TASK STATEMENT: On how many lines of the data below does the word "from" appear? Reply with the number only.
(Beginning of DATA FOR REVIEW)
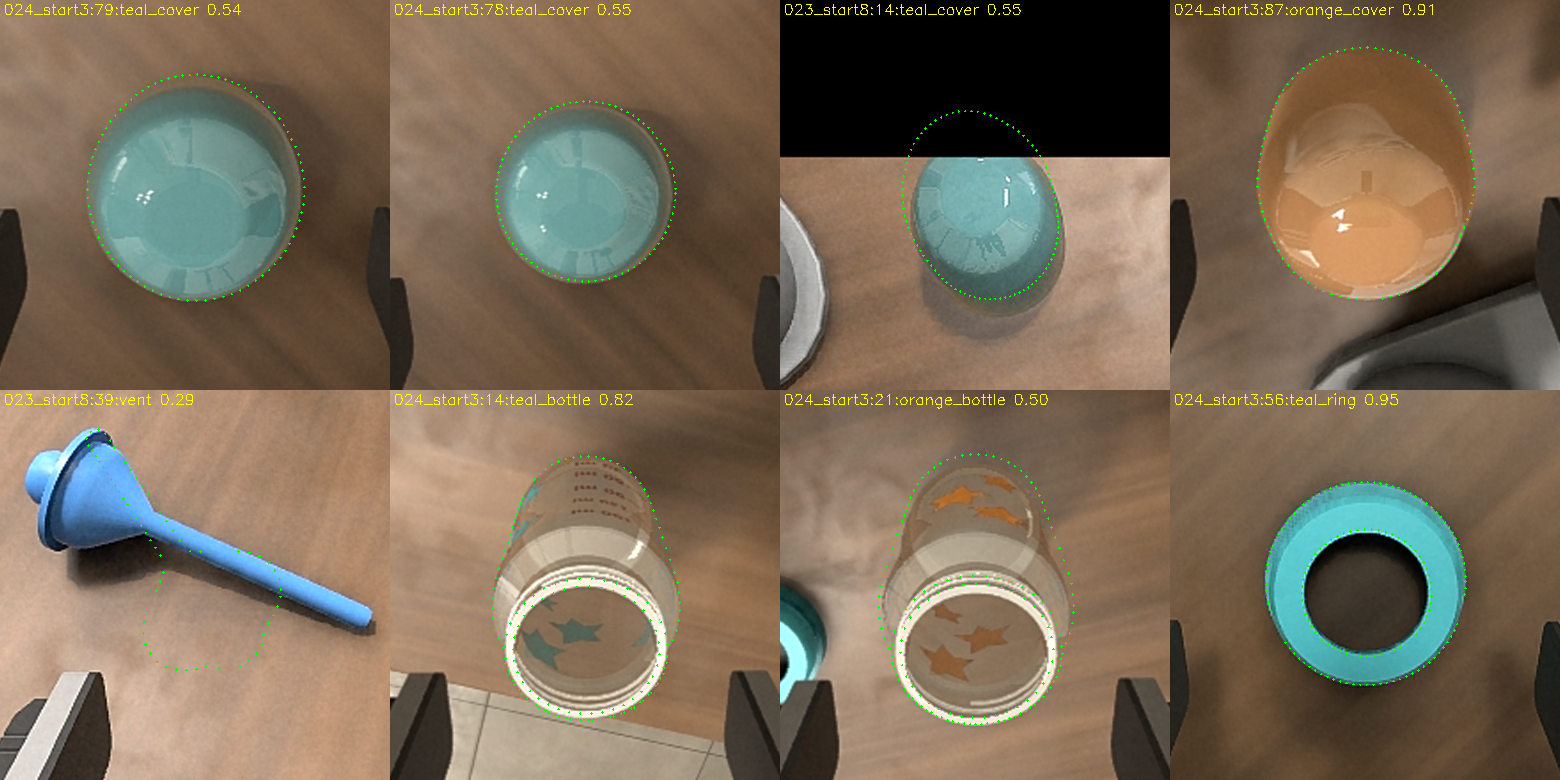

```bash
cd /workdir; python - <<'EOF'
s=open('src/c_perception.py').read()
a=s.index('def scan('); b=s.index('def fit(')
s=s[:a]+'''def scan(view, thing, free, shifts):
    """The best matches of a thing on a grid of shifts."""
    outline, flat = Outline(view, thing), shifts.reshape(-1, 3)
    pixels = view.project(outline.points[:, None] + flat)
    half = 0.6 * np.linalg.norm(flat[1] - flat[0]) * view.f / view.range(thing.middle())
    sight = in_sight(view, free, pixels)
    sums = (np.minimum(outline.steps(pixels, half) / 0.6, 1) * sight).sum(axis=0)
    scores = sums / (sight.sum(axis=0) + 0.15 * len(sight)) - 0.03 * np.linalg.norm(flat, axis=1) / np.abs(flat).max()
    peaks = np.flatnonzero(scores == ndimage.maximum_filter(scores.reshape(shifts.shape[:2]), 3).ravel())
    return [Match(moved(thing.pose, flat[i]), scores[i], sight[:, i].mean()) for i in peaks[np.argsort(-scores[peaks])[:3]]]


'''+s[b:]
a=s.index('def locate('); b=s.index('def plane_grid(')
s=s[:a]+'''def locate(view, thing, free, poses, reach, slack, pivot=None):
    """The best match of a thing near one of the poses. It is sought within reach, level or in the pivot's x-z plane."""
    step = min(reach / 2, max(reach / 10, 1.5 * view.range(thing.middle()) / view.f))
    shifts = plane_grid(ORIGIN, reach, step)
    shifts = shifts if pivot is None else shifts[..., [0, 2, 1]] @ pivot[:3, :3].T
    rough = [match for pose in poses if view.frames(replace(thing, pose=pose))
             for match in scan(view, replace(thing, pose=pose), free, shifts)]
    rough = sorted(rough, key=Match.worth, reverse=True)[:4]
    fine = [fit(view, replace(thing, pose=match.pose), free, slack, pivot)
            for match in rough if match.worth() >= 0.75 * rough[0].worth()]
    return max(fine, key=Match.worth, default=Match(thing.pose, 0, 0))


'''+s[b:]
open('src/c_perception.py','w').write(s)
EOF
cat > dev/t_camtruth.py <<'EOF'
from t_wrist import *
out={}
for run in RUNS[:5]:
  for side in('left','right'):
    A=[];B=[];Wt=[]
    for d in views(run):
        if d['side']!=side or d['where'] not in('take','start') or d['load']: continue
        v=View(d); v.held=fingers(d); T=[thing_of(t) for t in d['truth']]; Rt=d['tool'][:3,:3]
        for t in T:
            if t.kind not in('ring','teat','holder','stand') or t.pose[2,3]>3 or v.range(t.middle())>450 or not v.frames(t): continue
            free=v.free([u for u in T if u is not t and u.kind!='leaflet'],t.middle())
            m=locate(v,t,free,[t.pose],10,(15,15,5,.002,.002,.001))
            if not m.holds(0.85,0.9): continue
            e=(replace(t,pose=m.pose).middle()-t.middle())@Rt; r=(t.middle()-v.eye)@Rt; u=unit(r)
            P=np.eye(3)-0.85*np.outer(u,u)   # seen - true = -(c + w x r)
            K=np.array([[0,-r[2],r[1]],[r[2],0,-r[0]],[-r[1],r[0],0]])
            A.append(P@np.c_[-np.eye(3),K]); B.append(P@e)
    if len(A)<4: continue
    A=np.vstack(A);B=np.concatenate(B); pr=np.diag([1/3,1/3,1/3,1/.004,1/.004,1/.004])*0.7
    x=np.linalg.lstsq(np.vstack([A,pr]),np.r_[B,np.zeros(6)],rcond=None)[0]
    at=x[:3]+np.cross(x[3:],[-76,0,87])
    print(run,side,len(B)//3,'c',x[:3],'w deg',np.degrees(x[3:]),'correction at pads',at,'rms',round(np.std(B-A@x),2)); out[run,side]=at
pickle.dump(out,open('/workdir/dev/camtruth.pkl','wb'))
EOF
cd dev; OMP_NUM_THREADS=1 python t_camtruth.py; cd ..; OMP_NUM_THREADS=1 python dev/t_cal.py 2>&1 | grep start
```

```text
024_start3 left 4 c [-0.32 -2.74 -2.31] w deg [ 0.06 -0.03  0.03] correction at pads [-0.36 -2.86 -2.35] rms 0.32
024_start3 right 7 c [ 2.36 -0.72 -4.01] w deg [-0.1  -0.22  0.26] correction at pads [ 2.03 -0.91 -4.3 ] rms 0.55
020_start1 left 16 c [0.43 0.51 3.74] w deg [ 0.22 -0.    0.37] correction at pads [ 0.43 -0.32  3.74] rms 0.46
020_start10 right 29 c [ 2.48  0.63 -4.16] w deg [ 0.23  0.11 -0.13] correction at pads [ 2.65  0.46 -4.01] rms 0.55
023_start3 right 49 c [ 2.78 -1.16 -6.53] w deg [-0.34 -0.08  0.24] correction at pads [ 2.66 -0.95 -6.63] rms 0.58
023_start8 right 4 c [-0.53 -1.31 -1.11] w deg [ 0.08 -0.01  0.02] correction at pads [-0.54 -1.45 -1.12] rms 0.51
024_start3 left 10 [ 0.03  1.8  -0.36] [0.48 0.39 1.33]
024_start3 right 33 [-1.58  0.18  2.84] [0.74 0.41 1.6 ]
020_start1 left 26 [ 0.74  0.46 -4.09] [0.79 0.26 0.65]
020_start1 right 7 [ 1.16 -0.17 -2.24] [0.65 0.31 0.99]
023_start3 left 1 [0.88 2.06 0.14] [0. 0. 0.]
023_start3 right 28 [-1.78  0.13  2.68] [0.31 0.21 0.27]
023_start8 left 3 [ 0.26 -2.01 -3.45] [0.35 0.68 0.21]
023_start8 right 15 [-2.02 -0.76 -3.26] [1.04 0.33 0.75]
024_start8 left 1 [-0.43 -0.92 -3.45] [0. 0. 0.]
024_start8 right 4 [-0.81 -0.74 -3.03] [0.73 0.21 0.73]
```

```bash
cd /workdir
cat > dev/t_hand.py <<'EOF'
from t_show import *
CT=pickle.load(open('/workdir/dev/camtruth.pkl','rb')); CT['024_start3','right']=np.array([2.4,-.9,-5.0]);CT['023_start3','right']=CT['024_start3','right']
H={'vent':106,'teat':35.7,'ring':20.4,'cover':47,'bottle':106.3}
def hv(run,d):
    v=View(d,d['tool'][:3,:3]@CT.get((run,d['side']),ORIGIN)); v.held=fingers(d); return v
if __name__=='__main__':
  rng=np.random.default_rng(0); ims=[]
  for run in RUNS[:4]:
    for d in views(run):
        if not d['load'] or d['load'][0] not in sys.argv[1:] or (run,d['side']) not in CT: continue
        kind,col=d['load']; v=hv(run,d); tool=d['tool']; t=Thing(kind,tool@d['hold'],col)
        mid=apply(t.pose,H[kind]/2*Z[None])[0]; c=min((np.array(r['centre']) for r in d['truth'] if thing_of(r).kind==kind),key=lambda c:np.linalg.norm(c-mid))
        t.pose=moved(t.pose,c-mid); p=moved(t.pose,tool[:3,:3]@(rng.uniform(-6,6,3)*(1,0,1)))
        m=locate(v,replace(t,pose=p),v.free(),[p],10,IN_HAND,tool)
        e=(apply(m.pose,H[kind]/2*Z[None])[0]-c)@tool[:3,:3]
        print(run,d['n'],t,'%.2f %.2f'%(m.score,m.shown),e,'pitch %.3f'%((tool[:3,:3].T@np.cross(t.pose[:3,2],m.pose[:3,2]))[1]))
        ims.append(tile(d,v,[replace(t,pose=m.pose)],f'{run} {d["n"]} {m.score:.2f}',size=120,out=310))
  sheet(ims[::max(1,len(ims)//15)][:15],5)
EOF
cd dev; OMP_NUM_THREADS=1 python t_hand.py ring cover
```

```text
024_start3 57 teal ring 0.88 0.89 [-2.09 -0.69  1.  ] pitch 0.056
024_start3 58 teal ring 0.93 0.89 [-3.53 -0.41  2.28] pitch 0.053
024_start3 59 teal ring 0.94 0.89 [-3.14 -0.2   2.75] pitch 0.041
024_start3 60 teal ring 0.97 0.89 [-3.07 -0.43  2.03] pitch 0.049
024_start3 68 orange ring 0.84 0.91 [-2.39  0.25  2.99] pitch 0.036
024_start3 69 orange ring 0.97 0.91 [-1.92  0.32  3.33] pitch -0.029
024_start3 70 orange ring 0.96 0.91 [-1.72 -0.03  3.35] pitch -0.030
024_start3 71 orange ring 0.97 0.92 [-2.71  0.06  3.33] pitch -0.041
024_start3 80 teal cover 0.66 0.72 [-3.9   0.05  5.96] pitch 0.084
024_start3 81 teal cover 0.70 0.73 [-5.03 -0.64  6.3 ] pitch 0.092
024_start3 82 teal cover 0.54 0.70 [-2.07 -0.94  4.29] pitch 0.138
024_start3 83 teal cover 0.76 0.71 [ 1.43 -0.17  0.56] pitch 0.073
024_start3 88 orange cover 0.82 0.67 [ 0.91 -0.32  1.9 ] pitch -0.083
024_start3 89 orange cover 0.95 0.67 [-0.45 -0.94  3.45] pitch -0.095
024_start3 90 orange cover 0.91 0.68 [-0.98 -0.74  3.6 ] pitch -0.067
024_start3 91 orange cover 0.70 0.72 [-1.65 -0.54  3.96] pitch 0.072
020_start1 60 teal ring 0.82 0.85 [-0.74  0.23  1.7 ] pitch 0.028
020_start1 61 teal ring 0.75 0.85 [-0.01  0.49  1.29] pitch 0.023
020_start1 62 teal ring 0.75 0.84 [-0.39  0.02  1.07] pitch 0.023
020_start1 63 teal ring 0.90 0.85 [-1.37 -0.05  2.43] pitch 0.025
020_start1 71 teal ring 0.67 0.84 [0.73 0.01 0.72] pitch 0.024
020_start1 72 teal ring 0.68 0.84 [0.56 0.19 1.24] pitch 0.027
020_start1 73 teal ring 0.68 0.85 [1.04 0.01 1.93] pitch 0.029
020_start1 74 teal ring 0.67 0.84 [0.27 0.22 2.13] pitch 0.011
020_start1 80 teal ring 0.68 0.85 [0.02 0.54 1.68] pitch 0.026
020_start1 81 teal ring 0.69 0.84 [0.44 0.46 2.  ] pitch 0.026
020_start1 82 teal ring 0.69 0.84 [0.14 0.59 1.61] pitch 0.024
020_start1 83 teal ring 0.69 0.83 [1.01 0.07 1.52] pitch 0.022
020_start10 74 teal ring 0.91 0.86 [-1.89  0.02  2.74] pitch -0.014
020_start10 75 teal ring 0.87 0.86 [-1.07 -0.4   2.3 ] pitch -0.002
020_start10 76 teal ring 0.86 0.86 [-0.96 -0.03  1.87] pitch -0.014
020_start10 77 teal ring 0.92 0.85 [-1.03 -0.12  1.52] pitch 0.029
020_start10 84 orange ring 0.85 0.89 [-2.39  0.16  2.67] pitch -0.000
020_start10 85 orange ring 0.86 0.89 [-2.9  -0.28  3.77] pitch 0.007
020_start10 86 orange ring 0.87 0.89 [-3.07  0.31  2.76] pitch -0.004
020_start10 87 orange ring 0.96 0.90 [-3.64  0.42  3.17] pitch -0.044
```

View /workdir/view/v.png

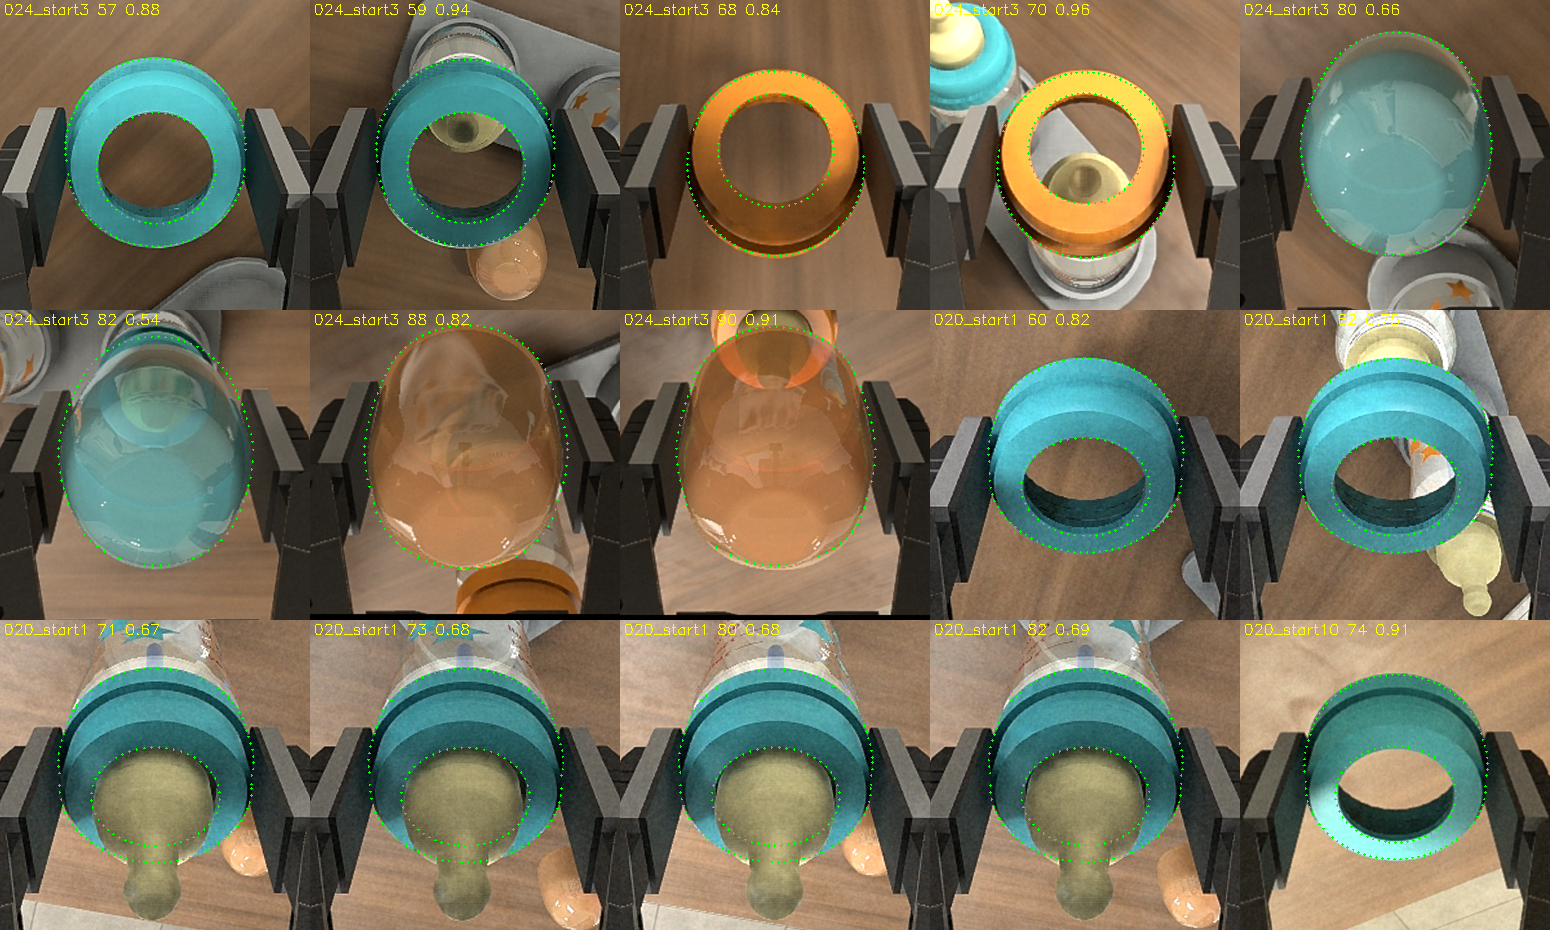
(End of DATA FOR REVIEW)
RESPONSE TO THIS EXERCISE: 2